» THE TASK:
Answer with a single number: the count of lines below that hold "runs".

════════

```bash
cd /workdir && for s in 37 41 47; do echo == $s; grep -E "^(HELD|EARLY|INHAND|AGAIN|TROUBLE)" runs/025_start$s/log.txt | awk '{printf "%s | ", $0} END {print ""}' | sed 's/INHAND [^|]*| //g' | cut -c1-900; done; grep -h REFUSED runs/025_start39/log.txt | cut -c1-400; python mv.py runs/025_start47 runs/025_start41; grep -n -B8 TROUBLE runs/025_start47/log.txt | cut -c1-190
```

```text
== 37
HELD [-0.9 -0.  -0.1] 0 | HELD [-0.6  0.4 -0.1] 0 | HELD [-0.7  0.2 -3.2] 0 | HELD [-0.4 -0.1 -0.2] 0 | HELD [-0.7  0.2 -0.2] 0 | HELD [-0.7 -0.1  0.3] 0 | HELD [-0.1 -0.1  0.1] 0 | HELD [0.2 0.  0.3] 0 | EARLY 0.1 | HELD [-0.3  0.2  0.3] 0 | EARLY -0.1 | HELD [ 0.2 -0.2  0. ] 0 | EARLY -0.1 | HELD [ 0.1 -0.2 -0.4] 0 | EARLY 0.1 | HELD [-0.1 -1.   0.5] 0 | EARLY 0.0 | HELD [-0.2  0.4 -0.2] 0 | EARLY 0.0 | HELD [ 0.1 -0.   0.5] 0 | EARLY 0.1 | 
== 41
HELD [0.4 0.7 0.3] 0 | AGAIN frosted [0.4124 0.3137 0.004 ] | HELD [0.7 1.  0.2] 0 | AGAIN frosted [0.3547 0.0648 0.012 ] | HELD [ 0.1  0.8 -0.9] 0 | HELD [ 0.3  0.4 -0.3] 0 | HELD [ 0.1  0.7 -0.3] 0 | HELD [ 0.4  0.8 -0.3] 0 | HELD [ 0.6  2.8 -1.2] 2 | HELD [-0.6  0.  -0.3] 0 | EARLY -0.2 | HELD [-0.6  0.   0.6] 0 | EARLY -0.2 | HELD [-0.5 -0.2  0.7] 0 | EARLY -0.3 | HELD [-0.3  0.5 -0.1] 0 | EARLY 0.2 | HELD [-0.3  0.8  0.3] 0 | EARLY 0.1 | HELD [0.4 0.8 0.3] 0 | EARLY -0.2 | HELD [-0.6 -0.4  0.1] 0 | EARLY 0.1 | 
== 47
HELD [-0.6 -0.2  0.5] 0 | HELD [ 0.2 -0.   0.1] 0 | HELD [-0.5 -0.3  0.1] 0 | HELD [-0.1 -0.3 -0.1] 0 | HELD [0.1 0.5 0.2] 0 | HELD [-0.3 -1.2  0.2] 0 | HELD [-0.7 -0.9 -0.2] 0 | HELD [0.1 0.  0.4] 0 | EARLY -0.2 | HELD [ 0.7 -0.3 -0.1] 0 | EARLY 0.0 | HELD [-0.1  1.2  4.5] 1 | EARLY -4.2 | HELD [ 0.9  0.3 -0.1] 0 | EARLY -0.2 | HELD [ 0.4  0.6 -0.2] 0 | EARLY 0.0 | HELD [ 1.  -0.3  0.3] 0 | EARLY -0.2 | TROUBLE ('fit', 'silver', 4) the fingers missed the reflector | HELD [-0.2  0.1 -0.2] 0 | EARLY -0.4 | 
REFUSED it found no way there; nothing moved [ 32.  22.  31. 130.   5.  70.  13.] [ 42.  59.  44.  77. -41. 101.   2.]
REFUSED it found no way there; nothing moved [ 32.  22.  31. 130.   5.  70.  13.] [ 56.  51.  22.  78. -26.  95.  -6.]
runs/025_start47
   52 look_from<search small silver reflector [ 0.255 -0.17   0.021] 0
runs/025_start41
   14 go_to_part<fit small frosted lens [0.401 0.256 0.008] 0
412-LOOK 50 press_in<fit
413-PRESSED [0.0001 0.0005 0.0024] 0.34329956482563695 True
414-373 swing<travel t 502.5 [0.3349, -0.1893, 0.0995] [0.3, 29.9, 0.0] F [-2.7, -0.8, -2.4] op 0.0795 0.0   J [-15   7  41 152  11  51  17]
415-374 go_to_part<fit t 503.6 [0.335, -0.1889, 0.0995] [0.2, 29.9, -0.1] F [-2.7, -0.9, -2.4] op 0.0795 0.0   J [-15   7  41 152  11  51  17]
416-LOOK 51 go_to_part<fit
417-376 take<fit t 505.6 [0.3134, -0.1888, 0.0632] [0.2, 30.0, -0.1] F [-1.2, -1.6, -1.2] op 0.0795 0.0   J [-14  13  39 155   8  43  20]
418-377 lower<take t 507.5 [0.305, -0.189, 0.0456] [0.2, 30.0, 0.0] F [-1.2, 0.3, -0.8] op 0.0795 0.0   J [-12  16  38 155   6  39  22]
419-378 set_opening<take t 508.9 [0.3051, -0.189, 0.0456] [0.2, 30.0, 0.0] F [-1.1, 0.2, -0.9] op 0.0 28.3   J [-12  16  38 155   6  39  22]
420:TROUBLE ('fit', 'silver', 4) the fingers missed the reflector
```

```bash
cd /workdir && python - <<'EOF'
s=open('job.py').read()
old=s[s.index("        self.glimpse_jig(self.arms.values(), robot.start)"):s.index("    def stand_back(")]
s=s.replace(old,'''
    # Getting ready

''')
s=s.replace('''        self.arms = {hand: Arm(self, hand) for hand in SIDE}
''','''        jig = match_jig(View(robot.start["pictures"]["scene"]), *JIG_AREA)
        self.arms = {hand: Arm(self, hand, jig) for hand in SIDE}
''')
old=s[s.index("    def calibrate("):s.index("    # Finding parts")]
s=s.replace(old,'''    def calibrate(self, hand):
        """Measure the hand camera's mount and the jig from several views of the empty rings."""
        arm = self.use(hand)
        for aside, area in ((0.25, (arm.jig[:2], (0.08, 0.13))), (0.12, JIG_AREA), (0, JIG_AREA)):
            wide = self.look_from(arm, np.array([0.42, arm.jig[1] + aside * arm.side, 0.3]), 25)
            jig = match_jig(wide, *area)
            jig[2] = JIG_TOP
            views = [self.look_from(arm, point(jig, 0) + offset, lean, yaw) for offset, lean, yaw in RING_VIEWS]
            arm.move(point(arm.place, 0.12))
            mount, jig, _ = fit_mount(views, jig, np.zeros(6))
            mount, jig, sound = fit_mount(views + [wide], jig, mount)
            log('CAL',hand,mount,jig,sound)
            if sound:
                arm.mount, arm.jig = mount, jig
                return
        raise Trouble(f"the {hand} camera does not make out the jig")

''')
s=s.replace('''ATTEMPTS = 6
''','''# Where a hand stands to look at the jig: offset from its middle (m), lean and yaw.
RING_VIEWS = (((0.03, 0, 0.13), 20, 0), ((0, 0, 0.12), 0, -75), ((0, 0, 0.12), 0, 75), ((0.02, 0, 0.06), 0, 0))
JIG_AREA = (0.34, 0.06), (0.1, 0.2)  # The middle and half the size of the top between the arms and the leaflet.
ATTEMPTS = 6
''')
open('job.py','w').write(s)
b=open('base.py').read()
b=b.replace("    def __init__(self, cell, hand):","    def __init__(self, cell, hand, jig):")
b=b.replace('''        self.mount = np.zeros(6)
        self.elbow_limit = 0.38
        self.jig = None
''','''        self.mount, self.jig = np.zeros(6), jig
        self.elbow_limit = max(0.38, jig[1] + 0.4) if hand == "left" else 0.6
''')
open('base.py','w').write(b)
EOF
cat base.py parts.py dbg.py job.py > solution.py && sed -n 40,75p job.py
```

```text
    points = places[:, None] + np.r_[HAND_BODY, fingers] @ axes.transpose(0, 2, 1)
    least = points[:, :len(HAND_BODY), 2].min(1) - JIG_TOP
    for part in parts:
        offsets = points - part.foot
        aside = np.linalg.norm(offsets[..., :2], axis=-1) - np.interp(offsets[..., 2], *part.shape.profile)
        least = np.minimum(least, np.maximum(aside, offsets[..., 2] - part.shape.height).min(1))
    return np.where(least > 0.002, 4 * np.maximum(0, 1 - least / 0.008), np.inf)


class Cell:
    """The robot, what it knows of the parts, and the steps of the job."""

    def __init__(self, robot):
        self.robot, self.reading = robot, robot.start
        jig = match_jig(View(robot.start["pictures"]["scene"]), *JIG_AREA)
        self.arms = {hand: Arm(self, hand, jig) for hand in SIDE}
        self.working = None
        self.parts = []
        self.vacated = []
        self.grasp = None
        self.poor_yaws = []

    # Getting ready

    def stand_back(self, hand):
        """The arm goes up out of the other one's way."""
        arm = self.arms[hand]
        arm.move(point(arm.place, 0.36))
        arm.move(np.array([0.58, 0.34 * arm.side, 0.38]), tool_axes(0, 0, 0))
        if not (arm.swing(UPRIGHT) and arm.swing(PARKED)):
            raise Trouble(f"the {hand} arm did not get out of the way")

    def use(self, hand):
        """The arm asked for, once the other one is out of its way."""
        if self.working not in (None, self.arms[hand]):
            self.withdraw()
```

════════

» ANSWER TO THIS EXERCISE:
3